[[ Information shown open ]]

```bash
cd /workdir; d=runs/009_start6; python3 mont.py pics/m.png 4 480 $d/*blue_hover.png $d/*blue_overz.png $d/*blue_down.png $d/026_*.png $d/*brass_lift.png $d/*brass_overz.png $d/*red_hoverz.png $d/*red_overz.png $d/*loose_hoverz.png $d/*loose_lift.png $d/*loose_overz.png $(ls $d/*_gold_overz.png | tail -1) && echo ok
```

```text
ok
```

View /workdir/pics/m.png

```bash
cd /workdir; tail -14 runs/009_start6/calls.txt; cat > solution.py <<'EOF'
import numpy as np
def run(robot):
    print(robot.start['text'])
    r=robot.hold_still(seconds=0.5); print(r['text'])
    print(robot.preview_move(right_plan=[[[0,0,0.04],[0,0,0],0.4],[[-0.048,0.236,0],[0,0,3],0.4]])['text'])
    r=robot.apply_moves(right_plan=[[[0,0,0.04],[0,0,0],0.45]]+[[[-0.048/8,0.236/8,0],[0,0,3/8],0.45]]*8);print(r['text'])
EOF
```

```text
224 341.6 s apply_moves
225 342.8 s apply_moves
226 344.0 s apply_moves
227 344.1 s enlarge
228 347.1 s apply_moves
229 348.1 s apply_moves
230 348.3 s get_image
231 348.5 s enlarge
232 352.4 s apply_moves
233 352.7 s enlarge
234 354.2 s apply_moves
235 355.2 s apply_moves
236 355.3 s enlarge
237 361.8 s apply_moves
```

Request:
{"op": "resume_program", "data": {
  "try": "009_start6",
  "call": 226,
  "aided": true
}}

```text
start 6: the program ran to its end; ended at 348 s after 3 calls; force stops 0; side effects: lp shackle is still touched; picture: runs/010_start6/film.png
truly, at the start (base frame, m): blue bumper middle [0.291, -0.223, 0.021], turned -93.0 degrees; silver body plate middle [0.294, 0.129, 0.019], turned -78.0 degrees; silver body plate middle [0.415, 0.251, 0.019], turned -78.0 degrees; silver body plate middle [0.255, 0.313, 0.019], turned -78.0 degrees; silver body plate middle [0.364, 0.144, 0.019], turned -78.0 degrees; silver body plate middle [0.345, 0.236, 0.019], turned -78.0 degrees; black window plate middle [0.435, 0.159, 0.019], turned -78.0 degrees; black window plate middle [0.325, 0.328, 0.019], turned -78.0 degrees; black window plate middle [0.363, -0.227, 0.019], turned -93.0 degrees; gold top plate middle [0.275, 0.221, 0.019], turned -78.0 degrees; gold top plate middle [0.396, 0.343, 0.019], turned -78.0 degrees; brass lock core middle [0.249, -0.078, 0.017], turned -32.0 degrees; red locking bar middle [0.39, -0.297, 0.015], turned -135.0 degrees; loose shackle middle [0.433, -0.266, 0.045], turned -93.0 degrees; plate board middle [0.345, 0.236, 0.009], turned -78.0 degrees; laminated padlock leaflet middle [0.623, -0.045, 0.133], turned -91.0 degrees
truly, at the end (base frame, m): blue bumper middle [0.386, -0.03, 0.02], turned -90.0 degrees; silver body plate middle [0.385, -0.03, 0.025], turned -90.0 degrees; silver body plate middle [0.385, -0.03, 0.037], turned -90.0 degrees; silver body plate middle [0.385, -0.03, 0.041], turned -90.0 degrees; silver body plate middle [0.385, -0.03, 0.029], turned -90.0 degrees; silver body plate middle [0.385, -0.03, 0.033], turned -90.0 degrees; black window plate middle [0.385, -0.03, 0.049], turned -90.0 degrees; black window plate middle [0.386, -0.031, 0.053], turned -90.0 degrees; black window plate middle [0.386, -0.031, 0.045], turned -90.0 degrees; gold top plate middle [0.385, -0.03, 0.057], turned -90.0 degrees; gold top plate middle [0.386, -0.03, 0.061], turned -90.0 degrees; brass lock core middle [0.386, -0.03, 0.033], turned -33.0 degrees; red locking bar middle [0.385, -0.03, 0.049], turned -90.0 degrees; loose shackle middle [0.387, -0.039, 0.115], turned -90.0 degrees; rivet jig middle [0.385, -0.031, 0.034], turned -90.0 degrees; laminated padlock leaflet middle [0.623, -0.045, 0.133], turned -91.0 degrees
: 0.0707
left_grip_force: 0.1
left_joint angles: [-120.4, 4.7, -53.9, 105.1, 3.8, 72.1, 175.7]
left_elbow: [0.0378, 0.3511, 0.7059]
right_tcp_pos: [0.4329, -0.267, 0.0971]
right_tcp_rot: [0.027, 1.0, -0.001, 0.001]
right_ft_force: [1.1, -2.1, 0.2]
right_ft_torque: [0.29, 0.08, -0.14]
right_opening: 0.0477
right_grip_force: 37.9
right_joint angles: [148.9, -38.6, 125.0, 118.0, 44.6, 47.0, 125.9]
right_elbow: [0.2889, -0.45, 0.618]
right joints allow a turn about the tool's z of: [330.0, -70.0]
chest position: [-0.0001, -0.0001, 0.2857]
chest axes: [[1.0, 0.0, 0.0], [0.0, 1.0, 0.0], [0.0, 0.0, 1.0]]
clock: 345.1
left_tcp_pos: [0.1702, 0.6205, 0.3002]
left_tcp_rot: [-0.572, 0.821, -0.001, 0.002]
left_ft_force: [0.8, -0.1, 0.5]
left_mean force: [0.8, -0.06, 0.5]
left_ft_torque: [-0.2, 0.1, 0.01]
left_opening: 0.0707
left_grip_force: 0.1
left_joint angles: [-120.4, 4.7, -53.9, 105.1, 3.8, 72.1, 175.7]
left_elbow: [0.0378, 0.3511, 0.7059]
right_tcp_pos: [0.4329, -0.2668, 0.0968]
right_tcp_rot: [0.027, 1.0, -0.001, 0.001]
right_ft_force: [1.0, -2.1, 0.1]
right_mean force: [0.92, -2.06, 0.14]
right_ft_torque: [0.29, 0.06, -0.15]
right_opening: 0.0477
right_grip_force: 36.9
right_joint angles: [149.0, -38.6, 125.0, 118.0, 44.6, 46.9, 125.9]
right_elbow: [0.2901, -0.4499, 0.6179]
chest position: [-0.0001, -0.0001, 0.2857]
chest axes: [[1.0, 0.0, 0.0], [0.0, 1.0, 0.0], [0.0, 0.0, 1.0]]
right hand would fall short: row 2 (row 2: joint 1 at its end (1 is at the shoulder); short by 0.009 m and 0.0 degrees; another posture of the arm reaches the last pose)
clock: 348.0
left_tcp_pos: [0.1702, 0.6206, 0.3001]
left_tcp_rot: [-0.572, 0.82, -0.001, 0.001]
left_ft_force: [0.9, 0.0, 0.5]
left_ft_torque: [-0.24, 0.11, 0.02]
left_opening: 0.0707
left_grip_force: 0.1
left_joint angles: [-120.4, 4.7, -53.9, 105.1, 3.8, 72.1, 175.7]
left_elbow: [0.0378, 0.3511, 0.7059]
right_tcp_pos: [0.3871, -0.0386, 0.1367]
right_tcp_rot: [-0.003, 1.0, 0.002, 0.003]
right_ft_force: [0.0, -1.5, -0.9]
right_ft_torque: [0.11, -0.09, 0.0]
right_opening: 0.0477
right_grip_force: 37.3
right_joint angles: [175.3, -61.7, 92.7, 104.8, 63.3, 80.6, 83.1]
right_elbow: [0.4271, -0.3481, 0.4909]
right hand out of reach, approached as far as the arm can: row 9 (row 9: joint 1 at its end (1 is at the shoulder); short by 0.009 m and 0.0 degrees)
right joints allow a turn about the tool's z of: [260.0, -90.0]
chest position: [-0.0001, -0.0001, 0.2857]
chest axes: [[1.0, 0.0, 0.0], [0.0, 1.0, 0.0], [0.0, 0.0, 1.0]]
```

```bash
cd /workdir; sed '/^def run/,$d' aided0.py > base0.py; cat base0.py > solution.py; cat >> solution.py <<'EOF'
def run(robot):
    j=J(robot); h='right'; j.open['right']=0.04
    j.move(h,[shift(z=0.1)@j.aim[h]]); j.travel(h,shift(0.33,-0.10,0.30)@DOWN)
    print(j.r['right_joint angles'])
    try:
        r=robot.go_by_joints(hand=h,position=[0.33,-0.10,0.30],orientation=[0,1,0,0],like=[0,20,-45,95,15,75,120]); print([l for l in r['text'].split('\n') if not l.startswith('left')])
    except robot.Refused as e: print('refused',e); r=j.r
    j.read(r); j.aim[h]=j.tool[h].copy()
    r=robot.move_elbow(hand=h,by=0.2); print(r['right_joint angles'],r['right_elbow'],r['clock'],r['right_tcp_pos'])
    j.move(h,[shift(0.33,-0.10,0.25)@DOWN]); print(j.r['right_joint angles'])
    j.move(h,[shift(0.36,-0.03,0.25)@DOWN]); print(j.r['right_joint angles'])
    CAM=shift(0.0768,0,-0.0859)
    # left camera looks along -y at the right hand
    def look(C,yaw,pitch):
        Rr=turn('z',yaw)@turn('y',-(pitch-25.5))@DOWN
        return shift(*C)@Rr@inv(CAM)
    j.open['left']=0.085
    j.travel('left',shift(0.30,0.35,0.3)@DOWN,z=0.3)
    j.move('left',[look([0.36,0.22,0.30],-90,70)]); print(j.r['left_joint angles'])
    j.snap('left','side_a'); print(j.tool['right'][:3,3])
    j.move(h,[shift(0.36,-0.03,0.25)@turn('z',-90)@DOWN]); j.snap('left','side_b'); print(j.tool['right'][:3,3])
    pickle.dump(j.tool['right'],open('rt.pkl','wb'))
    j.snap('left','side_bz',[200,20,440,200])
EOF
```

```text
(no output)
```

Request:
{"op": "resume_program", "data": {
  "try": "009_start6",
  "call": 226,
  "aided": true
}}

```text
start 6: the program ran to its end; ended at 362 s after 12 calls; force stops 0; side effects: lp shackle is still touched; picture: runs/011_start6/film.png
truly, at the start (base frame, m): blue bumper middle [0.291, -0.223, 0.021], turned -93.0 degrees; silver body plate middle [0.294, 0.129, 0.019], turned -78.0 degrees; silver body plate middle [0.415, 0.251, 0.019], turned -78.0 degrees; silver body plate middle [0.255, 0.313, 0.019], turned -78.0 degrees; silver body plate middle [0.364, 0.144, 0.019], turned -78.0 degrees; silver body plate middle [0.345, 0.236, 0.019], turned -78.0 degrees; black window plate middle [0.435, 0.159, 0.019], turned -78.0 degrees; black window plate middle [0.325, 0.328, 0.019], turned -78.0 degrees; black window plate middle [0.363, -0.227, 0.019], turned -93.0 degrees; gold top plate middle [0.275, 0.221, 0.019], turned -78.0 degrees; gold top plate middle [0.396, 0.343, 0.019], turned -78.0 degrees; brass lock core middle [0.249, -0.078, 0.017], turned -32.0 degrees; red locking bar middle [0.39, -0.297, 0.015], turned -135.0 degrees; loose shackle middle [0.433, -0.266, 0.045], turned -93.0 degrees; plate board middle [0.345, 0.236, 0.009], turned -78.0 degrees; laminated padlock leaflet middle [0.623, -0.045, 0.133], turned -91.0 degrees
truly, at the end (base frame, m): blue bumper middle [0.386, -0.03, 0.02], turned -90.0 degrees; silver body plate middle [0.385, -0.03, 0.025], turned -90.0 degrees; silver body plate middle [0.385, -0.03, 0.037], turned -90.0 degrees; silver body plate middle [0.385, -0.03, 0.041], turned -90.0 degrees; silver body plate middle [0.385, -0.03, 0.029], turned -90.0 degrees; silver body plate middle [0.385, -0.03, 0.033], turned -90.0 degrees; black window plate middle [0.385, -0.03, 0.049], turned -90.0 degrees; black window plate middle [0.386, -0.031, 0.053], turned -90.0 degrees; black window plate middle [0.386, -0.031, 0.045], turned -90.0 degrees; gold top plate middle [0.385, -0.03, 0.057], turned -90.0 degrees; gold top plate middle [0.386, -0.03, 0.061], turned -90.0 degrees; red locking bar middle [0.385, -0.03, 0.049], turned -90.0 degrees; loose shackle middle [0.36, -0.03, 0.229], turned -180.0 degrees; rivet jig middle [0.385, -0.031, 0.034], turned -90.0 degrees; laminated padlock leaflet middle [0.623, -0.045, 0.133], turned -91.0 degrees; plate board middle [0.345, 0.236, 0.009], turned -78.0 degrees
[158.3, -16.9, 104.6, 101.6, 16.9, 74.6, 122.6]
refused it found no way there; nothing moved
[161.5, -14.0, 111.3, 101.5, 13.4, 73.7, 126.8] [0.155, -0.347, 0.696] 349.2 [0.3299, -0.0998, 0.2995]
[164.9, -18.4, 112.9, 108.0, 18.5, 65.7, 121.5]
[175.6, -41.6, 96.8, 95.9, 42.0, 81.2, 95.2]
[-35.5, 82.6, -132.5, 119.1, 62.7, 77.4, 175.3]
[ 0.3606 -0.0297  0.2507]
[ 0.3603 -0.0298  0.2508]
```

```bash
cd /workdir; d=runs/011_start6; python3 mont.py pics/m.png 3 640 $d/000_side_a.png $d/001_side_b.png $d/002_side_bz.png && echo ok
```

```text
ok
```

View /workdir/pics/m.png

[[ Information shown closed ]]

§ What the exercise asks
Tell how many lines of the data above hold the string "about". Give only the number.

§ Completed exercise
2